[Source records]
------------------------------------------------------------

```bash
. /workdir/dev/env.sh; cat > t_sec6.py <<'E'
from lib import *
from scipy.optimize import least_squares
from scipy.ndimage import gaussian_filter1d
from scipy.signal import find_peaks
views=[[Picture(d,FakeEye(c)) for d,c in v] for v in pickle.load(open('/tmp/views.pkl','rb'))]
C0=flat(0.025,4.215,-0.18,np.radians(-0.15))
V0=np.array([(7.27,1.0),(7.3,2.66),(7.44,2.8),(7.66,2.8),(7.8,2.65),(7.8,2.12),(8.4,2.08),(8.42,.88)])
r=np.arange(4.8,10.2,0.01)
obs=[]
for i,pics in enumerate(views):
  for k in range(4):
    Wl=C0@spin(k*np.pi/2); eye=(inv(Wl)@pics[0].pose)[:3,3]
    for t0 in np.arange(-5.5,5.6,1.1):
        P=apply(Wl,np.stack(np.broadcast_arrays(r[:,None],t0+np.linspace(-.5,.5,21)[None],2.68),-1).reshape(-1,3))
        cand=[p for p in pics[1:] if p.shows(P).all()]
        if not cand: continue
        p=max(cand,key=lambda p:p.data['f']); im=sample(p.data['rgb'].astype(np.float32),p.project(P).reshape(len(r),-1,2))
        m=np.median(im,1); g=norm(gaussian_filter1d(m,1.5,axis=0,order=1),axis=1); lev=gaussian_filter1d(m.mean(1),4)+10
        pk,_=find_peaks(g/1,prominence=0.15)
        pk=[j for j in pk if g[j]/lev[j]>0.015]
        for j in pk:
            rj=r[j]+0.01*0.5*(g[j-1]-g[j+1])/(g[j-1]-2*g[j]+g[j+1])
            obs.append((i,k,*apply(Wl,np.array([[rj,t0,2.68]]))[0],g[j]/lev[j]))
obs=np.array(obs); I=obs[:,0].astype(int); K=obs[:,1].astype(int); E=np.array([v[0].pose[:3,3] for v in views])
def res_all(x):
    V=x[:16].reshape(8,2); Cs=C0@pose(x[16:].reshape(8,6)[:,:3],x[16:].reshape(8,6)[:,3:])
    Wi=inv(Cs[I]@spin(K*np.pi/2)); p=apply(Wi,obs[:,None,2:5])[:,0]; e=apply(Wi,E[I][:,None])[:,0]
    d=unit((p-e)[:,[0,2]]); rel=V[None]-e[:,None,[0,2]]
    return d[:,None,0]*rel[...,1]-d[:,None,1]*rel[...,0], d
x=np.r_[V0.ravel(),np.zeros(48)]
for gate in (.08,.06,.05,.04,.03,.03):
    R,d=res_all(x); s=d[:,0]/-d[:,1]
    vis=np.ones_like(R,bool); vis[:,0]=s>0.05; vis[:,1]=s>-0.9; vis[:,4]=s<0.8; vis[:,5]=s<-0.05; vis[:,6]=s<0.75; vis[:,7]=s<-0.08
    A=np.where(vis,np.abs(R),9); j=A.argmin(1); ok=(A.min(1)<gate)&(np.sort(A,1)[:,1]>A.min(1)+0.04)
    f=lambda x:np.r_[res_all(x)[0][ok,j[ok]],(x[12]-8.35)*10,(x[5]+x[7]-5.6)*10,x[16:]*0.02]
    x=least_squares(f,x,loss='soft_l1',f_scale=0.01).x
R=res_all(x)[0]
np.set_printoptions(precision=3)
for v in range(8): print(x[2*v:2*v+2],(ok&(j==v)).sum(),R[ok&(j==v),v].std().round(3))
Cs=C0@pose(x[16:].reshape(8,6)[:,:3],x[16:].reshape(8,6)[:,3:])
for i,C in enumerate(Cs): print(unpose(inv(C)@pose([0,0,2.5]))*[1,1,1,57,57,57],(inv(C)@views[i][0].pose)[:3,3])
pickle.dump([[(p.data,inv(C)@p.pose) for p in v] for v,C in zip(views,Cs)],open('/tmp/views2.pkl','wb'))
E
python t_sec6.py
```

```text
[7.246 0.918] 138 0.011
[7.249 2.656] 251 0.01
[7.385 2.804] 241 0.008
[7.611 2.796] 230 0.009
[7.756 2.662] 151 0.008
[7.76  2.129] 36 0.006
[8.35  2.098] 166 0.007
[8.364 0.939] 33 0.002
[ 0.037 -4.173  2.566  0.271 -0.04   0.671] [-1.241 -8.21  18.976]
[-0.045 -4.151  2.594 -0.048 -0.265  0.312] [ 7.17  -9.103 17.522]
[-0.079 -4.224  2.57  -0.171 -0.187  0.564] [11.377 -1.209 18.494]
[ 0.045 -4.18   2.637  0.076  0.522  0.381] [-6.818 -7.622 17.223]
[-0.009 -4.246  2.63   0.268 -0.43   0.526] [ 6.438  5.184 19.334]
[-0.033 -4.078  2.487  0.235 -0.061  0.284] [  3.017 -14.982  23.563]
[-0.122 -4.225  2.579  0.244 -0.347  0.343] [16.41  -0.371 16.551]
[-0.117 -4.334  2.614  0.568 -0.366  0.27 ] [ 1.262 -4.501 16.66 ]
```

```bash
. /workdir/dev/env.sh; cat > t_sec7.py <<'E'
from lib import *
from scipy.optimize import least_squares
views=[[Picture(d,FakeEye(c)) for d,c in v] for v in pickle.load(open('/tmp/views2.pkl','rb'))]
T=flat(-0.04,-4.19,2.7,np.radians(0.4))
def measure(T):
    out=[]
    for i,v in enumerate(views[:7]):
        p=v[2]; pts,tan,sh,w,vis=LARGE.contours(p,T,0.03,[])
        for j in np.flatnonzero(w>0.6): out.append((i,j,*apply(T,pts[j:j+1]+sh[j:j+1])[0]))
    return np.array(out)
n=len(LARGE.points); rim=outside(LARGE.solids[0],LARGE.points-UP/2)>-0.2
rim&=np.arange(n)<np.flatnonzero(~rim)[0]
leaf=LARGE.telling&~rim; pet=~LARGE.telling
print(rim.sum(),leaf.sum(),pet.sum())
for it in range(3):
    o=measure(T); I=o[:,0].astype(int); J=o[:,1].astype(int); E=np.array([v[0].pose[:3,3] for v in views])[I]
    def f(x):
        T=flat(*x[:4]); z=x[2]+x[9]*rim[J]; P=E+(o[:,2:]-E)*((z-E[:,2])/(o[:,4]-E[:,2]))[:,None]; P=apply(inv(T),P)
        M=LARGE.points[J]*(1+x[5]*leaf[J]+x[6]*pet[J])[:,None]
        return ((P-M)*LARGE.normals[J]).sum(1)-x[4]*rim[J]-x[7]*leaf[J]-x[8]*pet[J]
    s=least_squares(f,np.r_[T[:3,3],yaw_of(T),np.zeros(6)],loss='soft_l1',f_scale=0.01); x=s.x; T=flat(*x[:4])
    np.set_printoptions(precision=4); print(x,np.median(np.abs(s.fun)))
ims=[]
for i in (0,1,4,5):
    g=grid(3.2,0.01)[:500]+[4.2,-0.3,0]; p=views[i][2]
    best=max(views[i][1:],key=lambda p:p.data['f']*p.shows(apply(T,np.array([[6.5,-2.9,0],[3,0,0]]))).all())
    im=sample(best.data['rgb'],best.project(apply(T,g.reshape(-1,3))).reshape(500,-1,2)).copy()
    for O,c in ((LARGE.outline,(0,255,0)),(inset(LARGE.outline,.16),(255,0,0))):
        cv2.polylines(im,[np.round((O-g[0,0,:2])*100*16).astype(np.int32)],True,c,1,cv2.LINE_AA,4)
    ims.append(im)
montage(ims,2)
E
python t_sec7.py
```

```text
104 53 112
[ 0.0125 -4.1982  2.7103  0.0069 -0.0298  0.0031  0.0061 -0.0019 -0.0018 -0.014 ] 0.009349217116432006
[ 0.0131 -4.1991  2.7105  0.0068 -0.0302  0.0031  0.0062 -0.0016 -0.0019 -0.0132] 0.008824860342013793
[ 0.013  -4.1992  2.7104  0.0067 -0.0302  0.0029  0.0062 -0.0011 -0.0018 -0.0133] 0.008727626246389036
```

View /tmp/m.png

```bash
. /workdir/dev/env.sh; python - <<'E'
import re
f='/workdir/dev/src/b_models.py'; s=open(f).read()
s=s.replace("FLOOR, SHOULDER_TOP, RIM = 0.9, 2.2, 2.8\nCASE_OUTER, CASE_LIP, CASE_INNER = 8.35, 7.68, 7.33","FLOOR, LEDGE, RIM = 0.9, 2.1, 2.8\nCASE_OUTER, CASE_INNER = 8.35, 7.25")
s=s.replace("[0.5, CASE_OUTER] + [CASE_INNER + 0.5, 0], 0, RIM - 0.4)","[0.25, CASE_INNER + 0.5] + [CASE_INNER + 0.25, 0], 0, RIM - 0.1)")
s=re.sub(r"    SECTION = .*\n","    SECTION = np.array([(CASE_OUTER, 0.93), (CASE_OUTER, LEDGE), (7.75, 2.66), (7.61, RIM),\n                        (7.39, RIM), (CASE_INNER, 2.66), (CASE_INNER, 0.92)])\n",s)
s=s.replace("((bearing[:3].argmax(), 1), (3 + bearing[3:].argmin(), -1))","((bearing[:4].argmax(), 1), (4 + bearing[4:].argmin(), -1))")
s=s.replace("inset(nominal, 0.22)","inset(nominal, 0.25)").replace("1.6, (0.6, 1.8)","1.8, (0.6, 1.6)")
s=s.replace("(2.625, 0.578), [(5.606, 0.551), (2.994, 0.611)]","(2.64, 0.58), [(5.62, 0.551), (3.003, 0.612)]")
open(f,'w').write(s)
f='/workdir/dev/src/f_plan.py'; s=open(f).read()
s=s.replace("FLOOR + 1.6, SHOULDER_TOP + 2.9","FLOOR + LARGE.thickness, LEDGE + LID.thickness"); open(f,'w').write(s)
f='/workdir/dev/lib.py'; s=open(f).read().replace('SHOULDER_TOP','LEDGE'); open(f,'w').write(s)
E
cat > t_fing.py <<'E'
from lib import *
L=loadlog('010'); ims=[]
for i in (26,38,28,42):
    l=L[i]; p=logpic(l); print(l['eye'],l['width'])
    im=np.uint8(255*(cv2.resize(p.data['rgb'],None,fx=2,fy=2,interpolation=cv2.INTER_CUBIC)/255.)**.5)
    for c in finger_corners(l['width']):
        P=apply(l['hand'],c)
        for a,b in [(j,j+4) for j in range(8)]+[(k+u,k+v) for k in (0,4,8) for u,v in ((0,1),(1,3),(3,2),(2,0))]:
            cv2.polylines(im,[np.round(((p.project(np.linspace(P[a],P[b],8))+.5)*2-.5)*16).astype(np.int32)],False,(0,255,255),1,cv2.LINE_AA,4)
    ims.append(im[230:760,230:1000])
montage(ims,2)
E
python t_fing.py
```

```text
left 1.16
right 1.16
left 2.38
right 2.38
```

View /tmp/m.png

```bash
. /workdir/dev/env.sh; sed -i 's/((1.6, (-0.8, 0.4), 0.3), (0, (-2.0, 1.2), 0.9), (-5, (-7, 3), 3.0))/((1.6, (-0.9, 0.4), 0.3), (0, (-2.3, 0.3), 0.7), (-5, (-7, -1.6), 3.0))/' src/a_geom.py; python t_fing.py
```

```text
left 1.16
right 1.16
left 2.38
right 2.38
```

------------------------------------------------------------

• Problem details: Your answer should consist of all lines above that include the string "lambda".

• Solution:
        p=max(cand,key=lambda p:p.data['f']); im=sample(p.data['rgb'].astype(np.float32),p.project(P).reshape(len(r),-1,2))
    f=lambda x:np.r_[res_all(x)[0][ok,j[ok]],(x[12]-8.35)*10,(x[5]+x[7]-5.6)*10,x[16:]*0.02]
    best=max(views[i][1:],key=lambda p:p.data['f']*p.shows(apply(T,np.array([[6.5,-2.9,0],[3,0,0]]))).all())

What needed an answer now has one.